In the same story, the two military counsels who worked together to defeat Cao were heightened to show their contrast. In real history, both Zhou Yu and Zhuge Liang were leaders of extreme intelligence and the former played the pivotal role. But in fictionalized accounts familiar to generations of Chinese, the former was turned into a petty, jealous person while the latter was given almost supernatural powers.

Because reality usually does not lend itself to operatic proportions, Chinese writers and artists (and journalists) tend to hype up or even make up certain details to get the point across. If an adult jumps into a lake to save a child, he has done a mere "good deed"; if he saves three kids with his last breath and drowns, he has performed an act of heroism. To go one step further, if it's a child who saves three other children and drowns, he'll be made into a martyr and there will probably be a national campaign to extol him, with his image plastered throughout the nation's classrooms. I grew up with many such posters.

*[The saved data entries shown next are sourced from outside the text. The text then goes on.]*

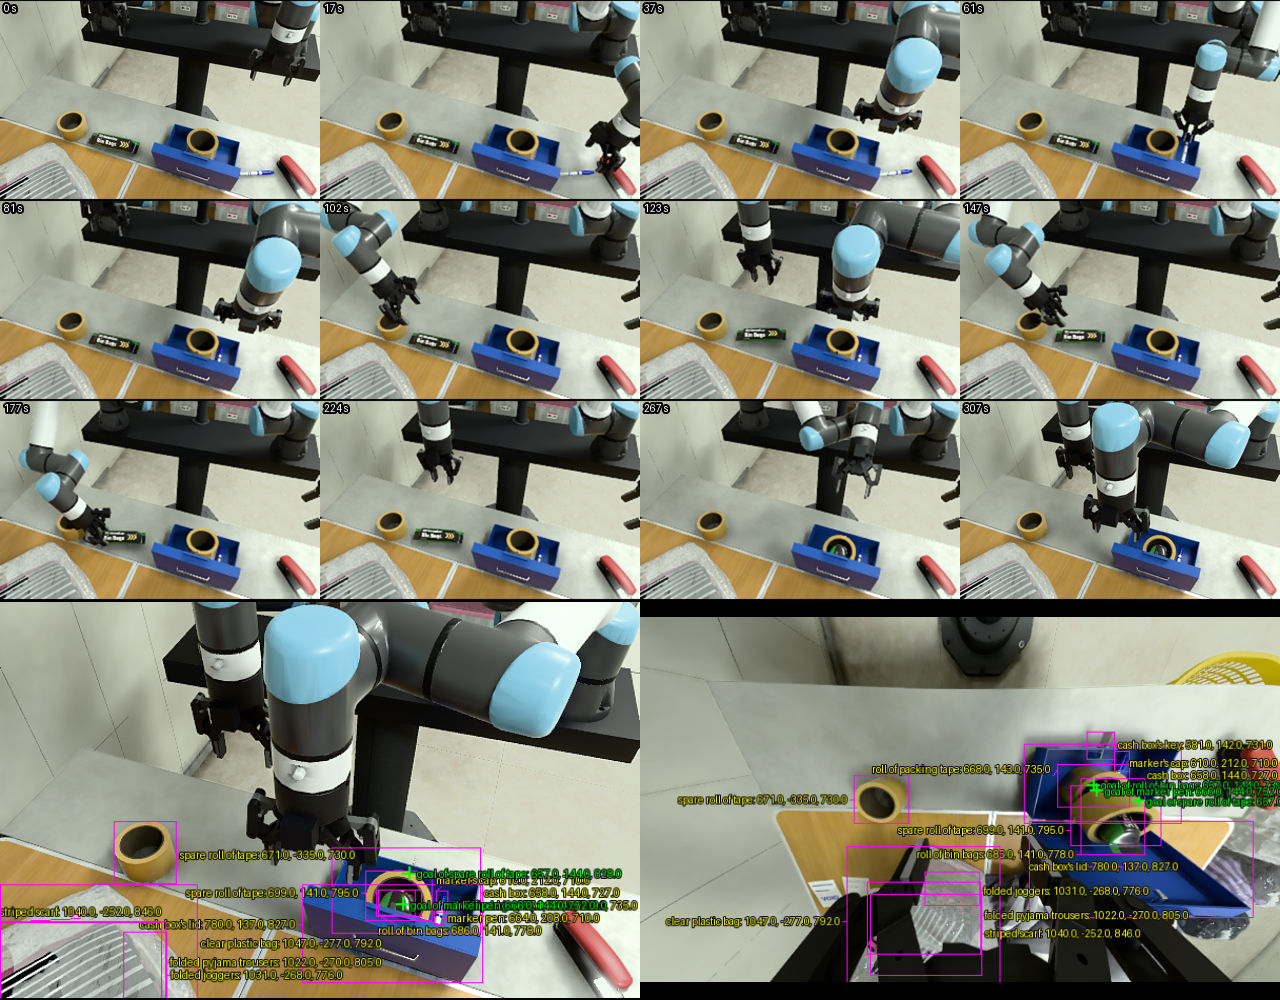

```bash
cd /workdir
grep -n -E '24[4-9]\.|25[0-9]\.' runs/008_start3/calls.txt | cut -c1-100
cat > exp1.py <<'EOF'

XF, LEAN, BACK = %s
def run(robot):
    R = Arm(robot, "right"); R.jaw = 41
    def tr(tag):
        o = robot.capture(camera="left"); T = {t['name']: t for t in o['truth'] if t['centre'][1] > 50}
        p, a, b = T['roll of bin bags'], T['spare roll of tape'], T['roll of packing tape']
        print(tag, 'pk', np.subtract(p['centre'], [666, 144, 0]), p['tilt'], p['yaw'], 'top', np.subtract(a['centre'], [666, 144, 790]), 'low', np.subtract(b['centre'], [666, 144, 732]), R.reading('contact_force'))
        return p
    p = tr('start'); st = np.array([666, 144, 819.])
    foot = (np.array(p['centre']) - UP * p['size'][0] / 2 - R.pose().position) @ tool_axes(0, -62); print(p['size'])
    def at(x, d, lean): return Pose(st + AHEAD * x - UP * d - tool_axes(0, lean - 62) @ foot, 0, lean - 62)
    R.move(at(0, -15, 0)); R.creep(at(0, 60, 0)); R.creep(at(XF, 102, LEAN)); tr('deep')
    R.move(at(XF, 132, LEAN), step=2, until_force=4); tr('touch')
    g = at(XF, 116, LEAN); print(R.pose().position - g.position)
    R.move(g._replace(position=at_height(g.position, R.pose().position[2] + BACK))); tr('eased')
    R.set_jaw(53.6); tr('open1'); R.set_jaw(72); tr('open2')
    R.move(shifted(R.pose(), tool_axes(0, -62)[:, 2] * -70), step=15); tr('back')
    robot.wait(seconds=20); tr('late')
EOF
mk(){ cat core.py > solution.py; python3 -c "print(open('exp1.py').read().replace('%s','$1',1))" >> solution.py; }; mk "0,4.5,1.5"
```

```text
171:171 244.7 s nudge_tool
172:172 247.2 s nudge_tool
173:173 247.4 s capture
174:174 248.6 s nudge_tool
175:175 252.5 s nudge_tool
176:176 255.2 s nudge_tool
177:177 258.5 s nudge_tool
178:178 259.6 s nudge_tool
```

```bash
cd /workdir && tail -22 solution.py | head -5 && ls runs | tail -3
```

When I returned to China in the late 1990s, I was surprised to read about teachers calling for an end to such campaigns. They said children should not be encouraged to risk their own lives in such situations. Instead they should ask for help from adults. While it is honorable that some kids give up their own lives to save others, this kind of heroism should not be emulated by other children, they insisted.

The refusal to see real life as a facsimile of melodrama is a sign of the increasing maturity of Chinese society. Tales of unmitigated heroism have met with more and more suspicion in recent years. People question the integrity of the reporting and, if verified, the mental health of the people featured in the stories. If someone is unable or unwilling to help his own family, they reason, how could he possibly extend a hand to strangers?

I have a strong feeling that most of these stories have a kernel of truth in them, but are distorted beyond recognition by people too eager to paint in broad strokes.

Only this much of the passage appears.